Para limitar esse crescimento, precisamos gerar
superávits primários. E é aqui que entra a Previdência. Ela é, de longe, o
principal componente de despesas primárias (isto é, não financeiras),
correspondendo a mais de 40% do total. E só tenderá a crescer ao longo do tempo,
à medida que nossa população envelhece.
Reformar a Previdência não é somente imprescindível para
deter esse processo de crescimento da dívida. Ajuda também a reduzir o alto
custo financeiro associado ao processo de endividamento, reflexo de nossa taxa
de juros ainda elevada na comparação internacional, apesar das quedas recentes.

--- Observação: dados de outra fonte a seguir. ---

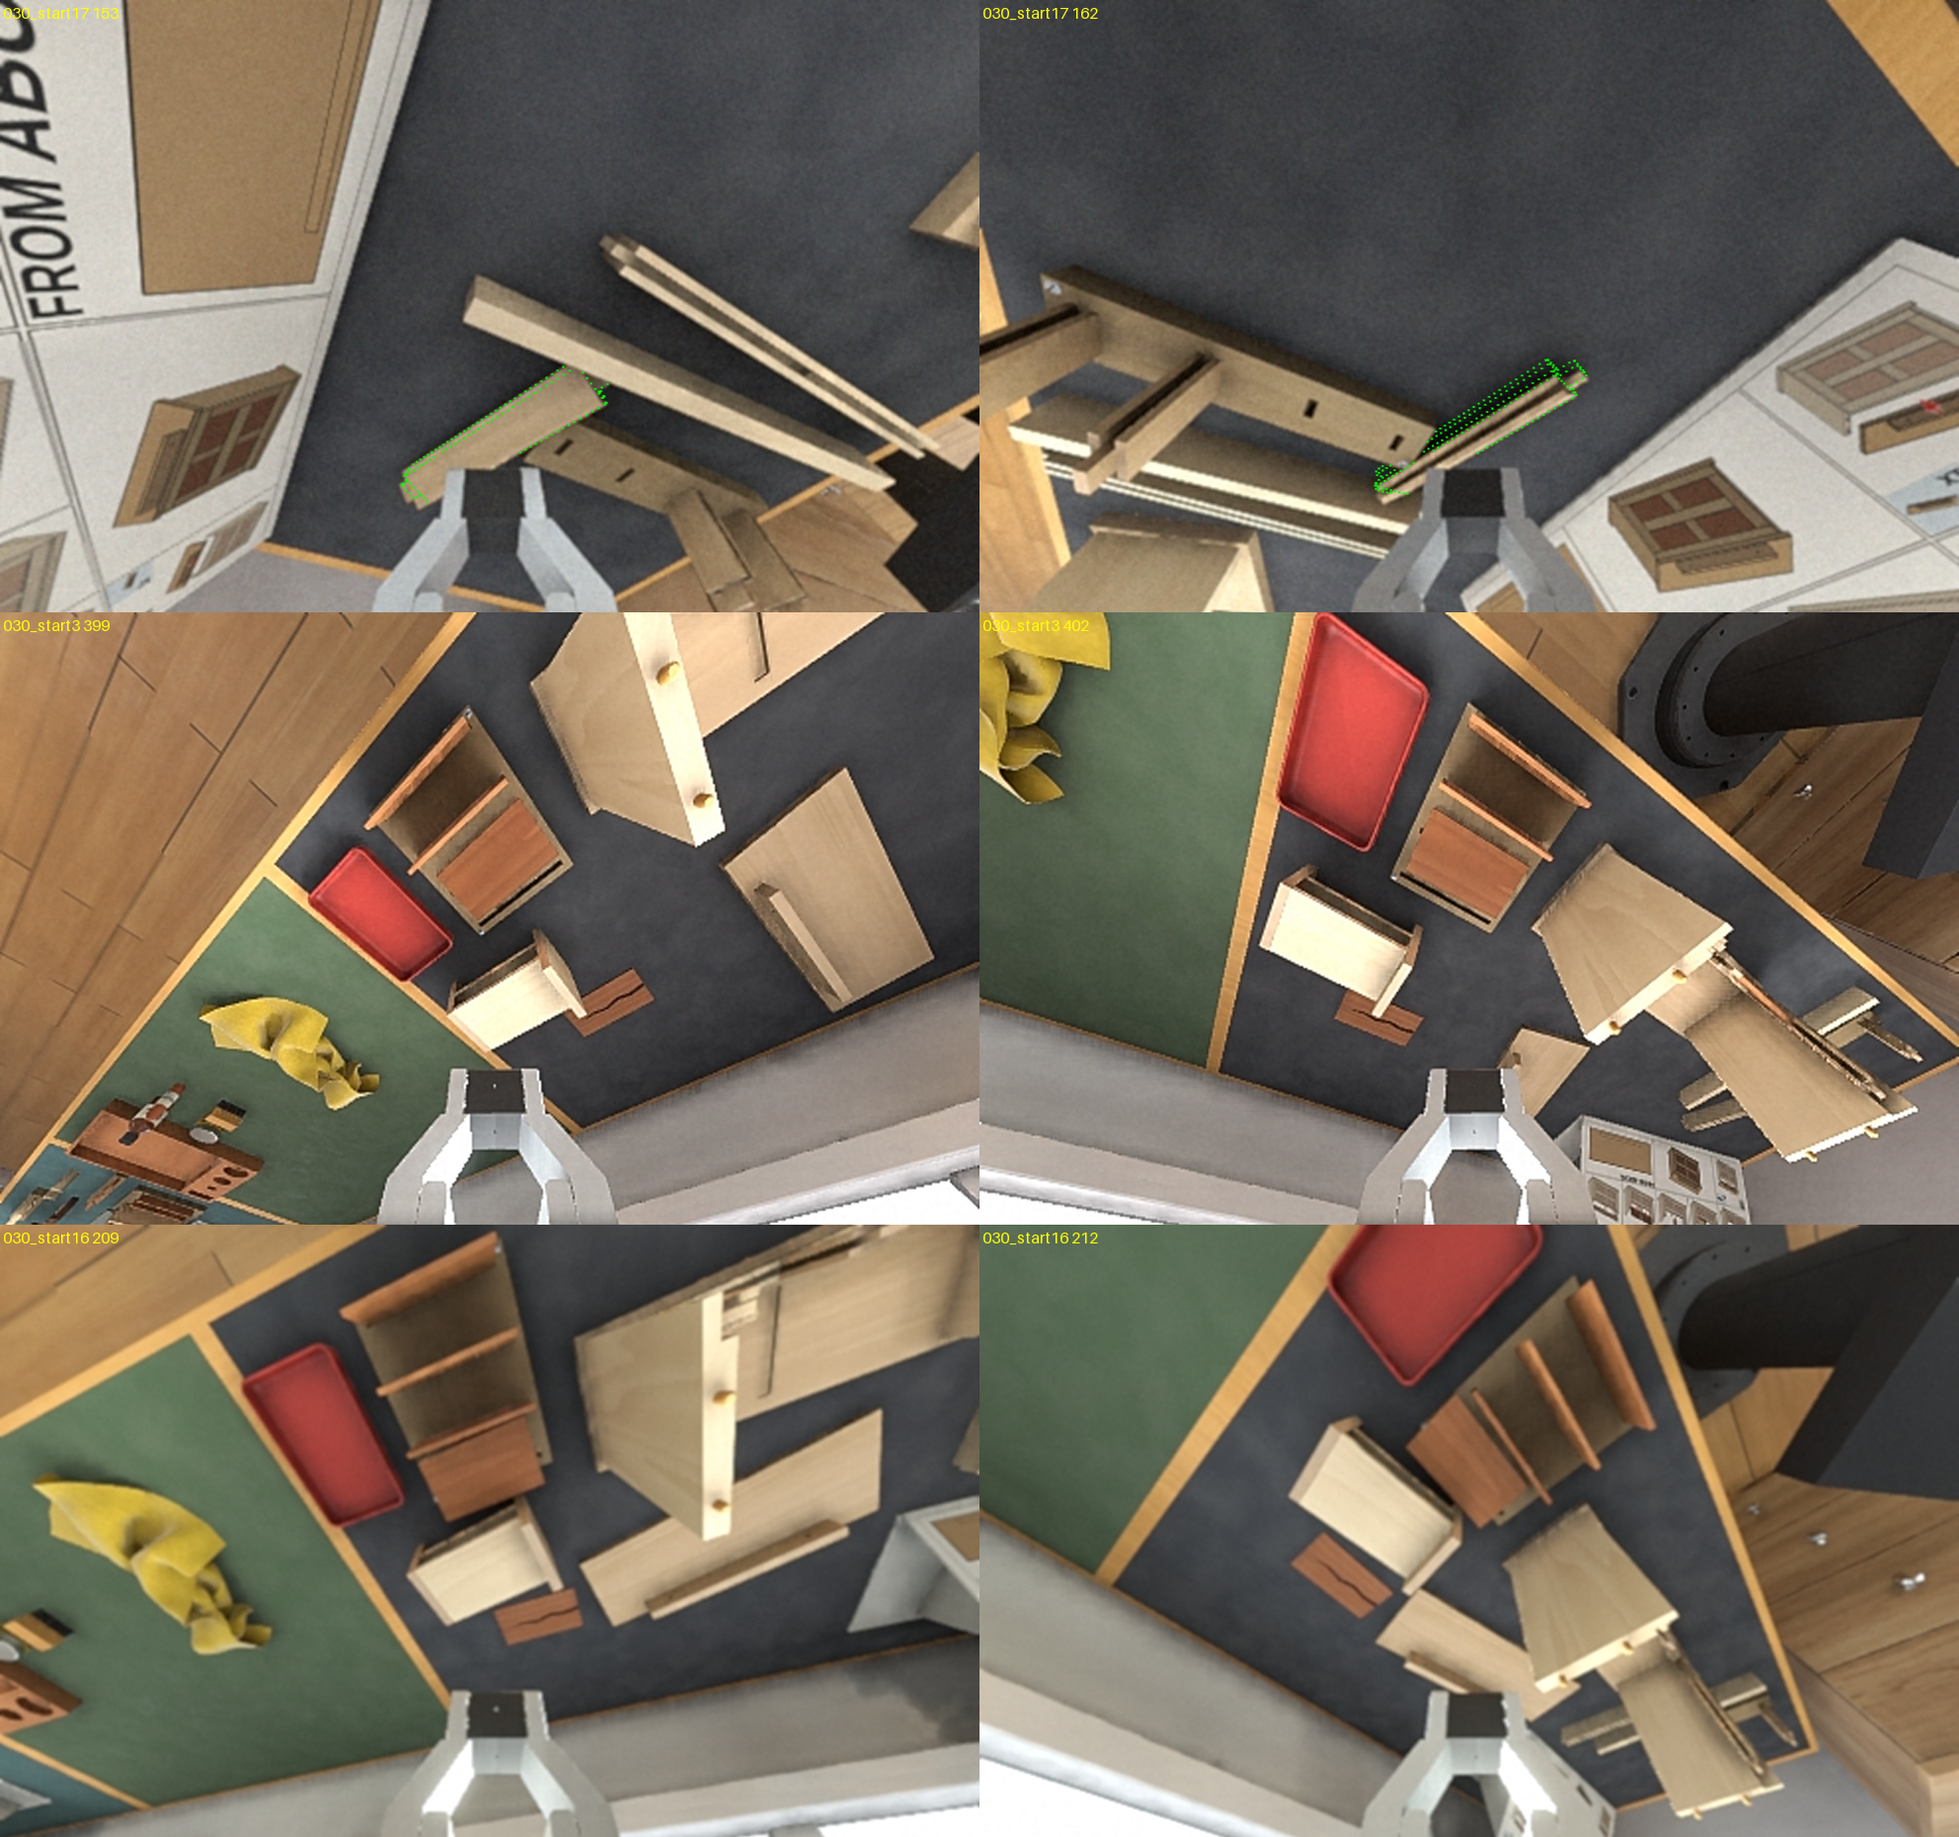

Isso porque uma dívida alta não apenas implica um grande
volume de juros para mantê-la. Ela também é vista como mais arriscada (ou seja,
com maiores chances de não ser saldada integralmente) por credores, que passam
a demandar taxas de juros mais altas de modo a compensar esse risco e, assim,
continuar financiando o governo.
Recentemente tivemos uma amostra desse efeito. Se
olharmos o comportamento das taxas de juros de médio prazo (de títulos públicos
com vencimento mais longínquo no tempo, de cinco anos, por exemplo), que estão
menos sujeitas às ações do Banco Central, verificaremos que elas vêm crescendo
significativamente nos últimos meses, acompanhando a incerteza quanto à reforma
da Previdência.
Acertar a "casa" fiscal é crucial para
diminuir de vez os custos de manutenção de nossa dívida pública. E isso não é
possível sem controlar nossos enormes e crescentes gastos com aposentadorias.